Scorpions are creepy and they’re kooky, mysterious and spooky, and come with an evolutionary ooky — that is, the ability to glow under UV (ultraviolet) light.
For decades, the reason why scorpions glow in the dark has stumped scientists. In fact, it was only in the 1960s that researchers first identified the illuminating ability. As The New York Times reported in 2017, we know that there are molecules in the layer of the cuticle, known as the exoskeleton, that absorb certain wavelengths of ultraviolet light and emit it in blue-green wavelengths that are visible at night and appear to glow.
For background, most of us know UV light as its most common form: sunshine. Certain wavelengths of UV light are visible to the human eye, and there are some species of insects, like bumblebees, that NASA notes can see other wavelengths that we can’t. (Some bug zappers glow at night to attract bugs, for example.)
Biologist Carl Klook has presented a number of theories. The glowing could be a “relic trait” that was once an evolutionary necessity that is no longer needed. It might also be some sort of sunscreen or a means of communication. The leading theory, however, is that a scorpion’s ability to fluoresce is likely a defense mechanism that helps the arachnid detect and avoid light.
In 2010, Klook and a team at the California State University in Bakersfield described a study in the Journal of Arachnology in which more than a dozen female scorpions were exposed to various types and combinations of light, including UV, infrared, and white light to see how active they would be under certain conditions. It was determined that scorpions exposed to more fluorescent light reduced their activity and tended to stay more stationary. This means that the fluorescence ability potentially aids in the detection of and response to UV light, and may potentially help them to hide from predators.
“Because night-time levels of UV light correlate with the Moon phase, this could enable the creatures to detect moonlight and remain obscured on moonlit nights,” according to a 2010 article published in Nature describing the study.
They may have eight eyes, but it appears that scorpions “see” with their entire body.
In 2012, Douglas Gaffin from the University of Oklahoma expanded upon Klook’s work to determine how scorpions react to ultraviolet and blue-green light both when the arachnid’s eyes are blocked and unblocked. Scorpions whose eyes were blocked reacted to UV light in much the same way as those whose eyes were unblocked, which suggests that molecules in the exoskeleton may “function as a whole-body photon collector, transducing UV light to cyan-green before relaying this information the central nervous system.” In essence, scorpions “see” with their entire body and may use this ability to detect shelter. For example, if one is hiding under a rock, they won’t be able to “see” the UV rays with their body.

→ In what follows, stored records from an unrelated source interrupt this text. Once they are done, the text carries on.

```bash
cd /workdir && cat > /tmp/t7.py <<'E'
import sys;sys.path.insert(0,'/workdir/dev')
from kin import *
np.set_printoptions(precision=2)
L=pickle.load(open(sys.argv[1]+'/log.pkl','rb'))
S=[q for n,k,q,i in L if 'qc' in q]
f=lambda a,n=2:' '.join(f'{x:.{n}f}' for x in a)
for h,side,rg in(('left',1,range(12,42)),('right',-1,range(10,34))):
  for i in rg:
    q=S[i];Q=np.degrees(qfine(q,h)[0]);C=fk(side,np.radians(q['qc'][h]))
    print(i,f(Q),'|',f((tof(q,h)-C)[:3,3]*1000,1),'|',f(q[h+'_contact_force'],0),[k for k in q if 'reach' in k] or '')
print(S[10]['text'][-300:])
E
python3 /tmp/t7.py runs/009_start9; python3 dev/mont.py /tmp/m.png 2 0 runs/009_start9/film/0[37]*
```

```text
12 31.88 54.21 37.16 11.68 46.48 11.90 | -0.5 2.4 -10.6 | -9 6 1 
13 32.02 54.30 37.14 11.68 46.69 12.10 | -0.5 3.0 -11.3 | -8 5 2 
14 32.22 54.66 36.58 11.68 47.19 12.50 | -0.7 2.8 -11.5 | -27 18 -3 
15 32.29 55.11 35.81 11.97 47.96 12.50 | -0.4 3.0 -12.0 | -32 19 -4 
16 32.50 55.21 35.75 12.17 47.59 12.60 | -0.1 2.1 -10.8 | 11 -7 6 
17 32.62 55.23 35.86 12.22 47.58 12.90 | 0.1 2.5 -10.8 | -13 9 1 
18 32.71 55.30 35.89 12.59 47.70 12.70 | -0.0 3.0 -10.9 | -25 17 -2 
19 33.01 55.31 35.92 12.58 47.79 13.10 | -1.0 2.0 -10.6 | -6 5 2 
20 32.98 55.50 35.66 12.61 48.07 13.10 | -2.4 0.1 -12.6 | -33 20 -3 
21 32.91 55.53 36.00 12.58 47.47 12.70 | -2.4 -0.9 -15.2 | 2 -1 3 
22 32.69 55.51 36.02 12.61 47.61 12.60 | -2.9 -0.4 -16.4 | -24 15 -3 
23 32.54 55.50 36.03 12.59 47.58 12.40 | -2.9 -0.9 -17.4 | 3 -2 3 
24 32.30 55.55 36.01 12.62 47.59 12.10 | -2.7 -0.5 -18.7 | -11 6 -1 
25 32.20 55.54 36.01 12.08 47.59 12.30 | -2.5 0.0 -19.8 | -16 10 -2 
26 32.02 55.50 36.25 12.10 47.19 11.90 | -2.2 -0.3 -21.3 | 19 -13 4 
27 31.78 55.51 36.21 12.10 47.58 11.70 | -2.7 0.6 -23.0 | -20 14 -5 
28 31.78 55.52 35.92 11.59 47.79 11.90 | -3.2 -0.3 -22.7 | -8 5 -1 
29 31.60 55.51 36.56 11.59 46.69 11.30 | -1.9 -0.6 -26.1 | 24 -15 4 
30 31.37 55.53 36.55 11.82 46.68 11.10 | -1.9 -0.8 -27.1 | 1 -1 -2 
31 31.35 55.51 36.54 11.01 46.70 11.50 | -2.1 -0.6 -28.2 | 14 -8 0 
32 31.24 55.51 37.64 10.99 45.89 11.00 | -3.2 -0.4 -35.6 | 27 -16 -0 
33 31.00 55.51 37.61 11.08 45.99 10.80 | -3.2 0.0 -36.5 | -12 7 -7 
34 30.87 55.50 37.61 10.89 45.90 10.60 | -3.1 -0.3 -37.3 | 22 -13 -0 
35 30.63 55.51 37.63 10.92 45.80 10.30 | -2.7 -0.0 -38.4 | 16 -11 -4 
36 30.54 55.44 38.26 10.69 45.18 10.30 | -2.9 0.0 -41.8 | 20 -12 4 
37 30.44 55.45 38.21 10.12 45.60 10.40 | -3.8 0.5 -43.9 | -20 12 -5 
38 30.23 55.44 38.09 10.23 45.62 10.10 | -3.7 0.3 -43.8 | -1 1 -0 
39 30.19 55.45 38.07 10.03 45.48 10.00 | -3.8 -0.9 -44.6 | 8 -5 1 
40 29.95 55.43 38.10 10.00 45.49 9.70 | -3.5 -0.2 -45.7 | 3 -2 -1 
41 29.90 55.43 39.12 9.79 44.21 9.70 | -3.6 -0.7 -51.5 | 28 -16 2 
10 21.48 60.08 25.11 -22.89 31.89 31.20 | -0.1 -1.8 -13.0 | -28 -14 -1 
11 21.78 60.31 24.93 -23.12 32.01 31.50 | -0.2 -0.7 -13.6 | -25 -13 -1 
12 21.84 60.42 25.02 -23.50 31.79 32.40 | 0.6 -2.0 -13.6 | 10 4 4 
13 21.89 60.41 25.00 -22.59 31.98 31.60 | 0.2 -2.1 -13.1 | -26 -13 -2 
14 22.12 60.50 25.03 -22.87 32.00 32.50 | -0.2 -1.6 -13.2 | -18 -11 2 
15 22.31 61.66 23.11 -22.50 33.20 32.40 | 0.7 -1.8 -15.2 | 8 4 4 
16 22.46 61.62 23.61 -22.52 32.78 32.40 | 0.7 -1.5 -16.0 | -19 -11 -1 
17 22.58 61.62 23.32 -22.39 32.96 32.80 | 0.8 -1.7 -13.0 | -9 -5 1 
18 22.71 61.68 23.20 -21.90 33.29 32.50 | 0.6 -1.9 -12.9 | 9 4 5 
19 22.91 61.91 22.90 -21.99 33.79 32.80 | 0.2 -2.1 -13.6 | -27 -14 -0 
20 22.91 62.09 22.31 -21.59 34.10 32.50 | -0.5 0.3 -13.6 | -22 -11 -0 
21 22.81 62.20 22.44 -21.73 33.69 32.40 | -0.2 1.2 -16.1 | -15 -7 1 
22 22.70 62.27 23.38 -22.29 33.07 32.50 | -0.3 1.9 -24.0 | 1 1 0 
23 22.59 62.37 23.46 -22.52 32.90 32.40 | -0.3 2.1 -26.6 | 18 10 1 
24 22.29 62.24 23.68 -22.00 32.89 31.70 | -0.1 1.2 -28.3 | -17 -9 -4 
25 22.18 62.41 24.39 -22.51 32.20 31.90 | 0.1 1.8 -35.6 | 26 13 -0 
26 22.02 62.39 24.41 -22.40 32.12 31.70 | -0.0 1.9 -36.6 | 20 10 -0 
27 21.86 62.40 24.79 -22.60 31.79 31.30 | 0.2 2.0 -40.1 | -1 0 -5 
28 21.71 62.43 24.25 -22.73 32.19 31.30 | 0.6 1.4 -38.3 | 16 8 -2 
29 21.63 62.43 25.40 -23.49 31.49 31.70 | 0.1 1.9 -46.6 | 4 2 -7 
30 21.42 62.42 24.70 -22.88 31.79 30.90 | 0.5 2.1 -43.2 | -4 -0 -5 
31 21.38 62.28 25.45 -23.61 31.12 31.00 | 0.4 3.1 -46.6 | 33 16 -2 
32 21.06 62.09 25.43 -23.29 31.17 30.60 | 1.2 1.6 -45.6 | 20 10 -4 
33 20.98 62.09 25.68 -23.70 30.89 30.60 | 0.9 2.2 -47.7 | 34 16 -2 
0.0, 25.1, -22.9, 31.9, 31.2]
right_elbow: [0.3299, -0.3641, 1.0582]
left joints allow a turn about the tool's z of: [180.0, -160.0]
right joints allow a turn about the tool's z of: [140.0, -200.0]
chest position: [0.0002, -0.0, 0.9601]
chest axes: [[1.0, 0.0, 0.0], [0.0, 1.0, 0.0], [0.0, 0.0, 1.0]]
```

In 2020, scientists with the American Chemical Society set out to identify fluorescent molecules in addition to previously identified β-carboline and 7-hydroxy-4-methylcoumarin, which scientists knew existed in the hard outer shell, or exoskeleton. Writing in the peer reviewed Journal of Natural Products, the team extracted compounds from the molted exoskeletons of Liocheles australasiae (dwarf wood scorpion), purified that compound, and identified its structure phthalate ester. With antifungal and anti-parasitic properties, the presence of phthalate ester may also guard scorpions against parasitic infections in addition to its glowing properties.
Most scientists agree that the ability of scorpions to glow under ultraviolet light allows them to detect where UV light is, and isn’t, thus giving them the ability to determine when they are covered and hidden from potential predators.
And if you want to try it for yourself, simply shine a black light over a scorpion at nighttime.